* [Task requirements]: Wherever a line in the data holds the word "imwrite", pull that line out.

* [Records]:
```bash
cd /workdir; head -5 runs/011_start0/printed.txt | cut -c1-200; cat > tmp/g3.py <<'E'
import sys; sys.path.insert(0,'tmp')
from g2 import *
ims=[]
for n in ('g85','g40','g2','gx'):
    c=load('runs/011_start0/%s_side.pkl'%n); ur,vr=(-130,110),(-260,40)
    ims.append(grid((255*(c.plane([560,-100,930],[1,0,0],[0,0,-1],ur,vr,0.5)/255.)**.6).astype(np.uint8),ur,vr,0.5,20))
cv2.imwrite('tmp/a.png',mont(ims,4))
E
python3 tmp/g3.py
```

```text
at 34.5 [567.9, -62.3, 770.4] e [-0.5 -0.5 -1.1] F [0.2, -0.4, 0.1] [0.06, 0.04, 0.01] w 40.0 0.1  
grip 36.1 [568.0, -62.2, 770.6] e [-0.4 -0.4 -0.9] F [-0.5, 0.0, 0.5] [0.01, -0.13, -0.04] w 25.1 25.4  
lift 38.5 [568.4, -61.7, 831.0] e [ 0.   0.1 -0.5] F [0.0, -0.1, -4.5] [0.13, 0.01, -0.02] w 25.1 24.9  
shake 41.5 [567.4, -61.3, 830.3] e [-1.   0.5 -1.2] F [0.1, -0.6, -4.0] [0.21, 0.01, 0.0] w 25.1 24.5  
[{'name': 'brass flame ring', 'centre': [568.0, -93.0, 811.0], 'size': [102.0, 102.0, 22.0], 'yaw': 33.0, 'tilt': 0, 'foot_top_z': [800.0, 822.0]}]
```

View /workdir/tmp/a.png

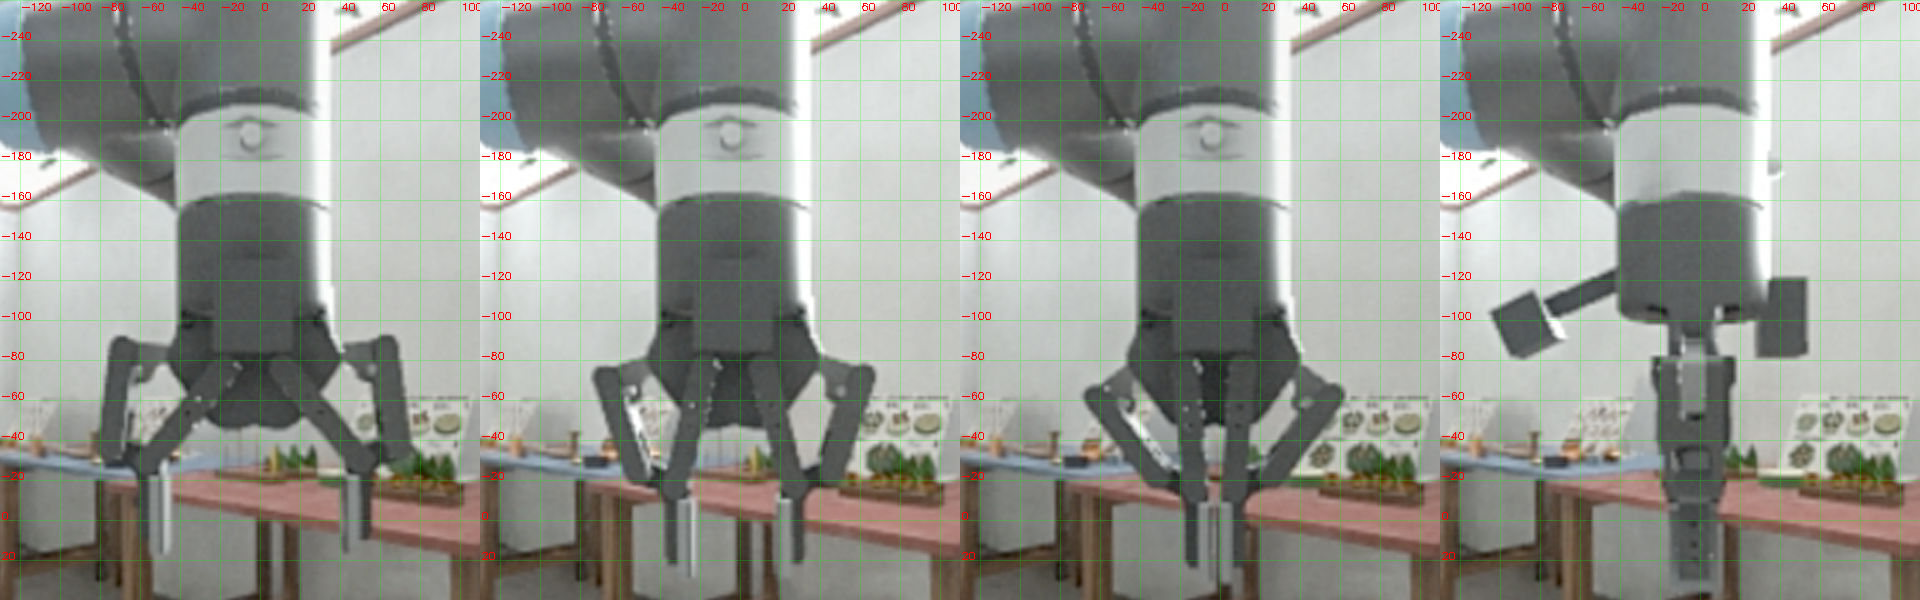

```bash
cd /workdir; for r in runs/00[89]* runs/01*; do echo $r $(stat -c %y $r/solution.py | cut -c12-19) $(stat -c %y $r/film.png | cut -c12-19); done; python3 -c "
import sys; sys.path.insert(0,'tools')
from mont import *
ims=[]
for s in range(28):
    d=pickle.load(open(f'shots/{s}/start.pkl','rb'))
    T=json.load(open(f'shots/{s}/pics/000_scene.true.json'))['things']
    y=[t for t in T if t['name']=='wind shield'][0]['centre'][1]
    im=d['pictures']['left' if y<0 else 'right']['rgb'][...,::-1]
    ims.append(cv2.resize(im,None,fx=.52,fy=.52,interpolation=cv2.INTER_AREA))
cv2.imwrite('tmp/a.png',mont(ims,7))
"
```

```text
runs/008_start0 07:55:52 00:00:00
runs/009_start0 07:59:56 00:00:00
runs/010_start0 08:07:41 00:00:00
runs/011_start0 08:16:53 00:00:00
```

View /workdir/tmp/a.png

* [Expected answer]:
cv2.imwrite('tmp/a.png',mont(ims,4))
cv2.imwrite('tmp/a.png',mont(ims,7))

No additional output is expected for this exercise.